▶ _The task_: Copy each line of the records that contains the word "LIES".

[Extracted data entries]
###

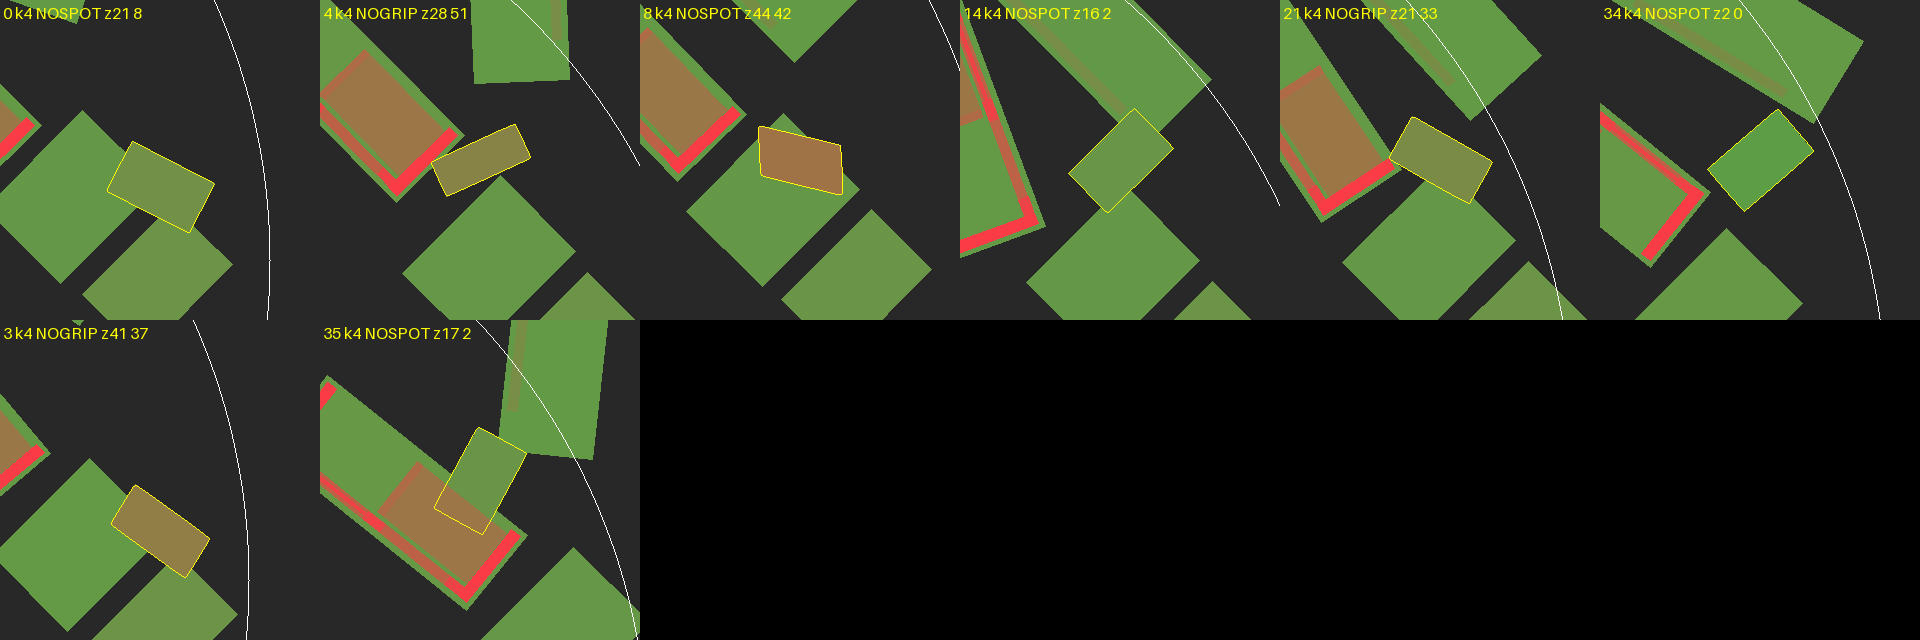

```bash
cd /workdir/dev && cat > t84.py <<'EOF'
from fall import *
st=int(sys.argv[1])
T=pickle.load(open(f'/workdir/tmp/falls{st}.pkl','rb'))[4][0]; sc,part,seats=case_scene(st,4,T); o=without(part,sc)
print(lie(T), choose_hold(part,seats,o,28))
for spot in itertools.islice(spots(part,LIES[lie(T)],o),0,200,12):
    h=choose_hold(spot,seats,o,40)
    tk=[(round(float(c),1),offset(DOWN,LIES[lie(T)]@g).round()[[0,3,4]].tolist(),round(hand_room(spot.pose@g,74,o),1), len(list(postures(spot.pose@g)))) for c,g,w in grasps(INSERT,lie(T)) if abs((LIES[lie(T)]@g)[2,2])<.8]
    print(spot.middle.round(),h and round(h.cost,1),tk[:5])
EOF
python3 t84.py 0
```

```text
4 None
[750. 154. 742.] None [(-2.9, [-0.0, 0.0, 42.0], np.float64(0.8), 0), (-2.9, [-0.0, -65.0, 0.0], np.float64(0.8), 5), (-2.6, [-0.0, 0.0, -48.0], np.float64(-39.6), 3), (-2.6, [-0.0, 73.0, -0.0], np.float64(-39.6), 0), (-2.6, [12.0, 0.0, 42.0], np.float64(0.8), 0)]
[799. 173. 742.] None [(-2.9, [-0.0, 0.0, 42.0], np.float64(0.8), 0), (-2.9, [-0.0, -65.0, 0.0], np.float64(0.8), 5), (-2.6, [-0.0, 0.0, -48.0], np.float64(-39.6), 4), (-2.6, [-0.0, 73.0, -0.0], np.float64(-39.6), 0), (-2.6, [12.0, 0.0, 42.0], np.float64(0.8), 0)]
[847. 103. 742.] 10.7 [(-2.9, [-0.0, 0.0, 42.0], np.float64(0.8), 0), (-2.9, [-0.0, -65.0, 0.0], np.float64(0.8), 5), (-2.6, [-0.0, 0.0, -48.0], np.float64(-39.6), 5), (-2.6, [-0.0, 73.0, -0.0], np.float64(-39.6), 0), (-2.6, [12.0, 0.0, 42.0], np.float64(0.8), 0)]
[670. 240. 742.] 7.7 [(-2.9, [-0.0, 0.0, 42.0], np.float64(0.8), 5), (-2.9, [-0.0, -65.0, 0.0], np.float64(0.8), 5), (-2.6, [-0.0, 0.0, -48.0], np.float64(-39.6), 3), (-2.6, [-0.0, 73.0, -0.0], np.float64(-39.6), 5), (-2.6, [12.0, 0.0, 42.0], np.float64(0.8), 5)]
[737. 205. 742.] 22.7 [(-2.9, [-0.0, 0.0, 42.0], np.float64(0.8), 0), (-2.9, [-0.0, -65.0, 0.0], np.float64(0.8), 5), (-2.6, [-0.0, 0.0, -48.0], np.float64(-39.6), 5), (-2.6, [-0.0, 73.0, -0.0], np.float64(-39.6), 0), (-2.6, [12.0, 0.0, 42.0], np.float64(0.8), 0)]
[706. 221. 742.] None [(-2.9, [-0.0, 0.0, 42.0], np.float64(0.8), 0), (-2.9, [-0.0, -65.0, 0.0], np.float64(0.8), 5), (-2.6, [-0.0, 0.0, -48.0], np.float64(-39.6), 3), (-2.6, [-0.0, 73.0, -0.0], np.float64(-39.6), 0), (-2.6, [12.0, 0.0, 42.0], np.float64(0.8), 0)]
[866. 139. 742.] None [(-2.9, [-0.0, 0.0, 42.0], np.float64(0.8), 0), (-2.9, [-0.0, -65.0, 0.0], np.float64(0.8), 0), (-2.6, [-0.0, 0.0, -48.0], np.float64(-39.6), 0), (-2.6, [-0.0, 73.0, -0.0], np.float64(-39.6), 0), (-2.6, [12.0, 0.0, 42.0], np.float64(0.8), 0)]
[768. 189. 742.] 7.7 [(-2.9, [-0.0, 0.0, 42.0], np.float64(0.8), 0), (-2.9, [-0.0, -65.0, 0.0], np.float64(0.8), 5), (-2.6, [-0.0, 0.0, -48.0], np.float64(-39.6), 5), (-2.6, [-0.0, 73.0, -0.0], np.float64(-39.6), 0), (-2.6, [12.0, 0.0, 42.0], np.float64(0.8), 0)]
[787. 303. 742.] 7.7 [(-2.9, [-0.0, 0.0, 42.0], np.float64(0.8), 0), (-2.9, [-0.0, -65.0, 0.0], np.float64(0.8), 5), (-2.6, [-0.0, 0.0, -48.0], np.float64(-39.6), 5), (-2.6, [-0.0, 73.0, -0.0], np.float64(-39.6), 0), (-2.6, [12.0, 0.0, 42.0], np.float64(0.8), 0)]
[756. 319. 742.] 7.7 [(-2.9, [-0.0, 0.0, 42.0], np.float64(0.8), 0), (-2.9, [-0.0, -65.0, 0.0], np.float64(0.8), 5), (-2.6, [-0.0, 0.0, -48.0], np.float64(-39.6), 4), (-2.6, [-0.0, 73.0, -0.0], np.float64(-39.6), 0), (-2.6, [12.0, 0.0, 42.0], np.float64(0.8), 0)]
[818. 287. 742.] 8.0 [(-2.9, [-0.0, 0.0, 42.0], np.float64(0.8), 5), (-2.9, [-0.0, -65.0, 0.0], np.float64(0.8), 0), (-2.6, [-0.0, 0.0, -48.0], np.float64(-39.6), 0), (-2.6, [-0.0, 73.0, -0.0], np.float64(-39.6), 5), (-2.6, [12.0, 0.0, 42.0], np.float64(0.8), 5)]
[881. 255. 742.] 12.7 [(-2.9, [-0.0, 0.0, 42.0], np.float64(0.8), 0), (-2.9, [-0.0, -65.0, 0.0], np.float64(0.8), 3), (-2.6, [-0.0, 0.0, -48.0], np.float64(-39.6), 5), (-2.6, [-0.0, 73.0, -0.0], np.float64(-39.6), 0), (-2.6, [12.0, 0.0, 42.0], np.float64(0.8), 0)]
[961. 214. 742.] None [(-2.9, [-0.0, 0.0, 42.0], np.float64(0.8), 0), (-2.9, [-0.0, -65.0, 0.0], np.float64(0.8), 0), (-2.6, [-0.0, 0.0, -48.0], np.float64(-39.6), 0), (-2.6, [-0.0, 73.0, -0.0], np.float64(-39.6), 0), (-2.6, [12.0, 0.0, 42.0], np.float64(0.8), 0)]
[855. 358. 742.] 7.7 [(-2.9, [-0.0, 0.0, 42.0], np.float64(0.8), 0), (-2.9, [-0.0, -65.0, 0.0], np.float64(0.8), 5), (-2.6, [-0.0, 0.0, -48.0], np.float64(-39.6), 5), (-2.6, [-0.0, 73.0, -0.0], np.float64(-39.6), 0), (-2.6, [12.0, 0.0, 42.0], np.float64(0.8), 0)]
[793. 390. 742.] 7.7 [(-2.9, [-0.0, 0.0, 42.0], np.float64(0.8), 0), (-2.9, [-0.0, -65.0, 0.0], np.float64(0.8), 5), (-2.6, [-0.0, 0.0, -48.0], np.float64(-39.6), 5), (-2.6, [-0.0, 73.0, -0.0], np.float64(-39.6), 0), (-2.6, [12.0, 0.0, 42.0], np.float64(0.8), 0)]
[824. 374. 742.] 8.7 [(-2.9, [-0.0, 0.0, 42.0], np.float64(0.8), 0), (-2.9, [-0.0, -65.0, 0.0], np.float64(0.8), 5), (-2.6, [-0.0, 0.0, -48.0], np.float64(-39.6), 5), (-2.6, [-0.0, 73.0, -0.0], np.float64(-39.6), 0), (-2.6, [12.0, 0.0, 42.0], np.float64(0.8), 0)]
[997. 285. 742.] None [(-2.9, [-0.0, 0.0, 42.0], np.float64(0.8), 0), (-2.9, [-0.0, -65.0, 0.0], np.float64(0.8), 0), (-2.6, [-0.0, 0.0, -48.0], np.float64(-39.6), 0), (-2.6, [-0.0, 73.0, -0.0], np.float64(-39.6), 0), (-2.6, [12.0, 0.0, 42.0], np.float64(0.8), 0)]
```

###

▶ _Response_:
for spot in itertools.islice(spots(part,LIES[lie(T)],o),0,200,12):
    tk=[(round(float(c),1),offset(DOWN,LIES[lie(T)]@g).round()[[0,3,4]].tolist(),round(hand_room(spot.pose@g,74,o),1), len(list(postures(spot.pose@g)))) for c,g,w in grasps(INSERT,lie(T)) if abs((LIES[lie(T)]@g)[2,2])<.8]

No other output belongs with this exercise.